Australia Has A Case Of Deja Vu When It Comes To Abortion Law Reform

    Two states have rejected abortion decriminalisation this year.

    A law that would have removed abortion from the NSW Crimes Act was last week voted down by the state's parliament, where it garnered support from just a third of MPs.

    All members of the NSW Liberal-National coalition voted against the legislation, which would also have established safe access zones around hospitals and clinics where the procedure is available.

    In February, a similar bill was withdrawn from Queensland's parliament the day before it was due to be debated after every member of that state's Liberal-National Party vowed to vote against it.
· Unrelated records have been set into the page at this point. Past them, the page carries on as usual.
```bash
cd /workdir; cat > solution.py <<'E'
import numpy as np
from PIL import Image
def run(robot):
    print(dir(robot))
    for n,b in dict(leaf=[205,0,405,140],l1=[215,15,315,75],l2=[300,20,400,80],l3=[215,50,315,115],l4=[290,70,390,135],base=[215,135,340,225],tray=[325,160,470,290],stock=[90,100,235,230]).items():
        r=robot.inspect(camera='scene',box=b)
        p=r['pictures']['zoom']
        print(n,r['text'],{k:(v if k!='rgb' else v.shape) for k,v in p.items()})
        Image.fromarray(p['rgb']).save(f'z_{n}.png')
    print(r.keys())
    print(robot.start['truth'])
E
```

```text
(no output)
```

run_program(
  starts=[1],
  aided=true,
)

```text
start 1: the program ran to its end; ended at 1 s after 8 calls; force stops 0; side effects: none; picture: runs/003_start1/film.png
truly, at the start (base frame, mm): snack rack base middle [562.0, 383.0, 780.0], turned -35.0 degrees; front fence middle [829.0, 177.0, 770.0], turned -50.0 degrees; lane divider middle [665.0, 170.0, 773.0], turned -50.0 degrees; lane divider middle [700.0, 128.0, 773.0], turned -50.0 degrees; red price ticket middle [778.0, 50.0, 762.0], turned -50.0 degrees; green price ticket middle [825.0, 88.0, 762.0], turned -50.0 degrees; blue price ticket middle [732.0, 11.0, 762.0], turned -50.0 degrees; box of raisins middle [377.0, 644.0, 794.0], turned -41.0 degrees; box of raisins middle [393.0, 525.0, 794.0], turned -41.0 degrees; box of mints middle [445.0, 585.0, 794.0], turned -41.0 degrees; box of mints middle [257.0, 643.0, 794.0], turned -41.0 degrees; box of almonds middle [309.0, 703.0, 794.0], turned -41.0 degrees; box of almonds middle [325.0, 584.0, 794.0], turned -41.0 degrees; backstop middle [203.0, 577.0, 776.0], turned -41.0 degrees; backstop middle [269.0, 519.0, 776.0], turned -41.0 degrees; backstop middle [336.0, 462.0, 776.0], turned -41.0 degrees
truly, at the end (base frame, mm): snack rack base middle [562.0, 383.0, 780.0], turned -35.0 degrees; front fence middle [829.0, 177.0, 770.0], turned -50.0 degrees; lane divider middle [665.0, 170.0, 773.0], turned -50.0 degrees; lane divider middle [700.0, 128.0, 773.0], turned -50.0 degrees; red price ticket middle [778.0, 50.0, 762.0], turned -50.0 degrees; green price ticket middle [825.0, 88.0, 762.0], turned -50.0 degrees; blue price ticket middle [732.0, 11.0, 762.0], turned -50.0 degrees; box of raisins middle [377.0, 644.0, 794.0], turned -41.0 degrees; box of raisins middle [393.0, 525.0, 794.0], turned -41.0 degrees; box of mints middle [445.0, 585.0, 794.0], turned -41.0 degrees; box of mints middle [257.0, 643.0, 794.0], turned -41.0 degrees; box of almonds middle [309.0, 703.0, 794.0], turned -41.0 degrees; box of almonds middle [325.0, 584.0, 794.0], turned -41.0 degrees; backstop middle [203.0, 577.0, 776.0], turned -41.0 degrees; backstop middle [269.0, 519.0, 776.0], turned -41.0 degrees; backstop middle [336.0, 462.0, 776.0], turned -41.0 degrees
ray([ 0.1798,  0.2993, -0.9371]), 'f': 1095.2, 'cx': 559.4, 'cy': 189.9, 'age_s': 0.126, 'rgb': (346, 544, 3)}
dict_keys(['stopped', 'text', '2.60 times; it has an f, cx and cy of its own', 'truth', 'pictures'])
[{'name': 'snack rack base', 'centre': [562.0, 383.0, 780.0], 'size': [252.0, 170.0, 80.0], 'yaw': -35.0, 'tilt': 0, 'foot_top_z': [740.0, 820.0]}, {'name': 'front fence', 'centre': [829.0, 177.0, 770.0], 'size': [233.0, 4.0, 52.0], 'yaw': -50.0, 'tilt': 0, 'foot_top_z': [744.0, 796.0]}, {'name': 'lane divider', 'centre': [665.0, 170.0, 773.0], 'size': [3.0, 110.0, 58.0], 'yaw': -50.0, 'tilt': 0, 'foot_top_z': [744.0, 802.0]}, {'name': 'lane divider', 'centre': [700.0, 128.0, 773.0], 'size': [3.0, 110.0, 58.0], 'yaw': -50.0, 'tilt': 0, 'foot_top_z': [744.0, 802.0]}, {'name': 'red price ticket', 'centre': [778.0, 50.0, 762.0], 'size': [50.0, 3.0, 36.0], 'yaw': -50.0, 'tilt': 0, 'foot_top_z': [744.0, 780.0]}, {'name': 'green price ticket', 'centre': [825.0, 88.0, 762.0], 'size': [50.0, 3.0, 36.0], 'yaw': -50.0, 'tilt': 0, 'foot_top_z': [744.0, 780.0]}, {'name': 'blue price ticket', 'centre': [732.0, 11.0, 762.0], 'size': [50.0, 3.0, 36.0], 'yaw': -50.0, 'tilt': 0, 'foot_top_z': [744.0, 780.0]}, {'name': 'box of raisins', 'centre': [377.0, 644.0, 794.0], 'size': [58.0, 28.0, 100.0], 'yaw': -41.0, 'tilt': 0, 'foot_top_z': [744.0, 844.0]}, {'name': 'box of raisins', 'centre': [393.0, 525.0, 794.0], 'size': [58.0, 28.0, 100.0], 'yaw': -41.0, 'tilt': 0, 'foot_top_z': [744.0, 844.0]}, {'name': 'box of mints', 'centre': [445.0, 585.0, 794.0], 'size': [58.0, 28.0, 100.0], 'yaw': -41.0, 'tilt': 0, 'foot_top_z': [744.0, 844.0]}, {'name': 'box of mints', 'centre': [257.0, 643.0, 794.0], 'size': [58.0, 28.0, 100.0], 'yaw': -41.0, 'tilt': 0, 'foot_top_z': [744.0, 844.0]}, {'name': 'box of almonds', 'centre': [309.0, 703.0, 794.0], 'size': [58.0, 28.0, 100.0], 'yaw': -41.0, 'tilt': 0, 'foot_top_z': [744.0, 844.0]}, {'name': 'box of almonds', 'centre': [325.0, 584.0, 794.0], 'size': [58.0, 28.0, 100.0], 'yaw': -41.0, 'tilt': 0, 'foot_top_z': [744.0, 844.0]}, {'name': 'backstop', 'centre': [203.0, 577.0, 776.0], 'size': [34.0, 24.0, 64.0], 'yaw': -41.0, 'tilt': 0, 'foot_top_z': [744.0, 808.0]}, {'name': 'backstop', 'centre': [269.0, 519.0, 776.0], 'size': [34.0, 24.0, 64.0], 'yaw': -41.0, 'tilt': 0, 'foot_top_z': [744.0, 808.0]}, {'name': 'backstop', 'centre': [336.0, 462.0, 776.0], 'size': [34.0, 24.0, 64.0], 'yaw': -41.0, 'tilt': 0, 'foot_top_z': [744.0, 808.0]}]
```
    Here is how decriminalisation similarly failed in both states:

    The push was introduced without the support of a major party.

    NSW Greens MP Mehreen Faruqi introduced a bill to decriminalise abortion, enact safe access zones and force doctors who conscientiously object to the procedure to refer a patient to someone who doesn't, in August last year, with the support of her four party colleagues.

    The same month, a bill to decriminalise abortion introduced by independent Cairns MP and Labor party defector Rob Pyne was rejected by a Queensland parliamentary committee after a series of public hearings and more than 1,400 submissions from concerned individuals, religious MPs and passionate healthcare professionals.

    Pyne then introduced a second bill to address the committee's concerns which also failed.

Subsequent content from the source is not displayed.